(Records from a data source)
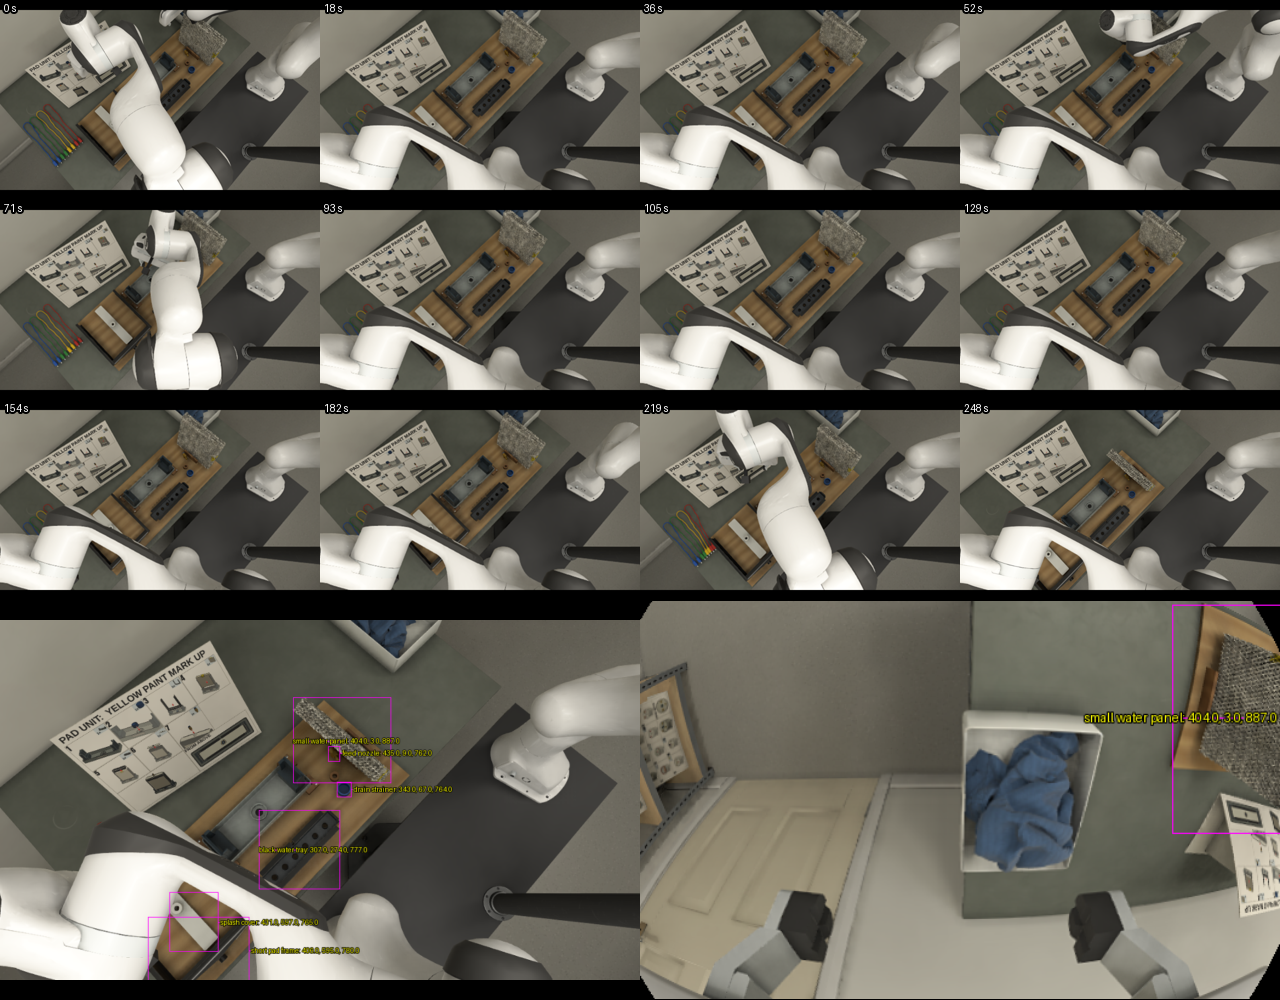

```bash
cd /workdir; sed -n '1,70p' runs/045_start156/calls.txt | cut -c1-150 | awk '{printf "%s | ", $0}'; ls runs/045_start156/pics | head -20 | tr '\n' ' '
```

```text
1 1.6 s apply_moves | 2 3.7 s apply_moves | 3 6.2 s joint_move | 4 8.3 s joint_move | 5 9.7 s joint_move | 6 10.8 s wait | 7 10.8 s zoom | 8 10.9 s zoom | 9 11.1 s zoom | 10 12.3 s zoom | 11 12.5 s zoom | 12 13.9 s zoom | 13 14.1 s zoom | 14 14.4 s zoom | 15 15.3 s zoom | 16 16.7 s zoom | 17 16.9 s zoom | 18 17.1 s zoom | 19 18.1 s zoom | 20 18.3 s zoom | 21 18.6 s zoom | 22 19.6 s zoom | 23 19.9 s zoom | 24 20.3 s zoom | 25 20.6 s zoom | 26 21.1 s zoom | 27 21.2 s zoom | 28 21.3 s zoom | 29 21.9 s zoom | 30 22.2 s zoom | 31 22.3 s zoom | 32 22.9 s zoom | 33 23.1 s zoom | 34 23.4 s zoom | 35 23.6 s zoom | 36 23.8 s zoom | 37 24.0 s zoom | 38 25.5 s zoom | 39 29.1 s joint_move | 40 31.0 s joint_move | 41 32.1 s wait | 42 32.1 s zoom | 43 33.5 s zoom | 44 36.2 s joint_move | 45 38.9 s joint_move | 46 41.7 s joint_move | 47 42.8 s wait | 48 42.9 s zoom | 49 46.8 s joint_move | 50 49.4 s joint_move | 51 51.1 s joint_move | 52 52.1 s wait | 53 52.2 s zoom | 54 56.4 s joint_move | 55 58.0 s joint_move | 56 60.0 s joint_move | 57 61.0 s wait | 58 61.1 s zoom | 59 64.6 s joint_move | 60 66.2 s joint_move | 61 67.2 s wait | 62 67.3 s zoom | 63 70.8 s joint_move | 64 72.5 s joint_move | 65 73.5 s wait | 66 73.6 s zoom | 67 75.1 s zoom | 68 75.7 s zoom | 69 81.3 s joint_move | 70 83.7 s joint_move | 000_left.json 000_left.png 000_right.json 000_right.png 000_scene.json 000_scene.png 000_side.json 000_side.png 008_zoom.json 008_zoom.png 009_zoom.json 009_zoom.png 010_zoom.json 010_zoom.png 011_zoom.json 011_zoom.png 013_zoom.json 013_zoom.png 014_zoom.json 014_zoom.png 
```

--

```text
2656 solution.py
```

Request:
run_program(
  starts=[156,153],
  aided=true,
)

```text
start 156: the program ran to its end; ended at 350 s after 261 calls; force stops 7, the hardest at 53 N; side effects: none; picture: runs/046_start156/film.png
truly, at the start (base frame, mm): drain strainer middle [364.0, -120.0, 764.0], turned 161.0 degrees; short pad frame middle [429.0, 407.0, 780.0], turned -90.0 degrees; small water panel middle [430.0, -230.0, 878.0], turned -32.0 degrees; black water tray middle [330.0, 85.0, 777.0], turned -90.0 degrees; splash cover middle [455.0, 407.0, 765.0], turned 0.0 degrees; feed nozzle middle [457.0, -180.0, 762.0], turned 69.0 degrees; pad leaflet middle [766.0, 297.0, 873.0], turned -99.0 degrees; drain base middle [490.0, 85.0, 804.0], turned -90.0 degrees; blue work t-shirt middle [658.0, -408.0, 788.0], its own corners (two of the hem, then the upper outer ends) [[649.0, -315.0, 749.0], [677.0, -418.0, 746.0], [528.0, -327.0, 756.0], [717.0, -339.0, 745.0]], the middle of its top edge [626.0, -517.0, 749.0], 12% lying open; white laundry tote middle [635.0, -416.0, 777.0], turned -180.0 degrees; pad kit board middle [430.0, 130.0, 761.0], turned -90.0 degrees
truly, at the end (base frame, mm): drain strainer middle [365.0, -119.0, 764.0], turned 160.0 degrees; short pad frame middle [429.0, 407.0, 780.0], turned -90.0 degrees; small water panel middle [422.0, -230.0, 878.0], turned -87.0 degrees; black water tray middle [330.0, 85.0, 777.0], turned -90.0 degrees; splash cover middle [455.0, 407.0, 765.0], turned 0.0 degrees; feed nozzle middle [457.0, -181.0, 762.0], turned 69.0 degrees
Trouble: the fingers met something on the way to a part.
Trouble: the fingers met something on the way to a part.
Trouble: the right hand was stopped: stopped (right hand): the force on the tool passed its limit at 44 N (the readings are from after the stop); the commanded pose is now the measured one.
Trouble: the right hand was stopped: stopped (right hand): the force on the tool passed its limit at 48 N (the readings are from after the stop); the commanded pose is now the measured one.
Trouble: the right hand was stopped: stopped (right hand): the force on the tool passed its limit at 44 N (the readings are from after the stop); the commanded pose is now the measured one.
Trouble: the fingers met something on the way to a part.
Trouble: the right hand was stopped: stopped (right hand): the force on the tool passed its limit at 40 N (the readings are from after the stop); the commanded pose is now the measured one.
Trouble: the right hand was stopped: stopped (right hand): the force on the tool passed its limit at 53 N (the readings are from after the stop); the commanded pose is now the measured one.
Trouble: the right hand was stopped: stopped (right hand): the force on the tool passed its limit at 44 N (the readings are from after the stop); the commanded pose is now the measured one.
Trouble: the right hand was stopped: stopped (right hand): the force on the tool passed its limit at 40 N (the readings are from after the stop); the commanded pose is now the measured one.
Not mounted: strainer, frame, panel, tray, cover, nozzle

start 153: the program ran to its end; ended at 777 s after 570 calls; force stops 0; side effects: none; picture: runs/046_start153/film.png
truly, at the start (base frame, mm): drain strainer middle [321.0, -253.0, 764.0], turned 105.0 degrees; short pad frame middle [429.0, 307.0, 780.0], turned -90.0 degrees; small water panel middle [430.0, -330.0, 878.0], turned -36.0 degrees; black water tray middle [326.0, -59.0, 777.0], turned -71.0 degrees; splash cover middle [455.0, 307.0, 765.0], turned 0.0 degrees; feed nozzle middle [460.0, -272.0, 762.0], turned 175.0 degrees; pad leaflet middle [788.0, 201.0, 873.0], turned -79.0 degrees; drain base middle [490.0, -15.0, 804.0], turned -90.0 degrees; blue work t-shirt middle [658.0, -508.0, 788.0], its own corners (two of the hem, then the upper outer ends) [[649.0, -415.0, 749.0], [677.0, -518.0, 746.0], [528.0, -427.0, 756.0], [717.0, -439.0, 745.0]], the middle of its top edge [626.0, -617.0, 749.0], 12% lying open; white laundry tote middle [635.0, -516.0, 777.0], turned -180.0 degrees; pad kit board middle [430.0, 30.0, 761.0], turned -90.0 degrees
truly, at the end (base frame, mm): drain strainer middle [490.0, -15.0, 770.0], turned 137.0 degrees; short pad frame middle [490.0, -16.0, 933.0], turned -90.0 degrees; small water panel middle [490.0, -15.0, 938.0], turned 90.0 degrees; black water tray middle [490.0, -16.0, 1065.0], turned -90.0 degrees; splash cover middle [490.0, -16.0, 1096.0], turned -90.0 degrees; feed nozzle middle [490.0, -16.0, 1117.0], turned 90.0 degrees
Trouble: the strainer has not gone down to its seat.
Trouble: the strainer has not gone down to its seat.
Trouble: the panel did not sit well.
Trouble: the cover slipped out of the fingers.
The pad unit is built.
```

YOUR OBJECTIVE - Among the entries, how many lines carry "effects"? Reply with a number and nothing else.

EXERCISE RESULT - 2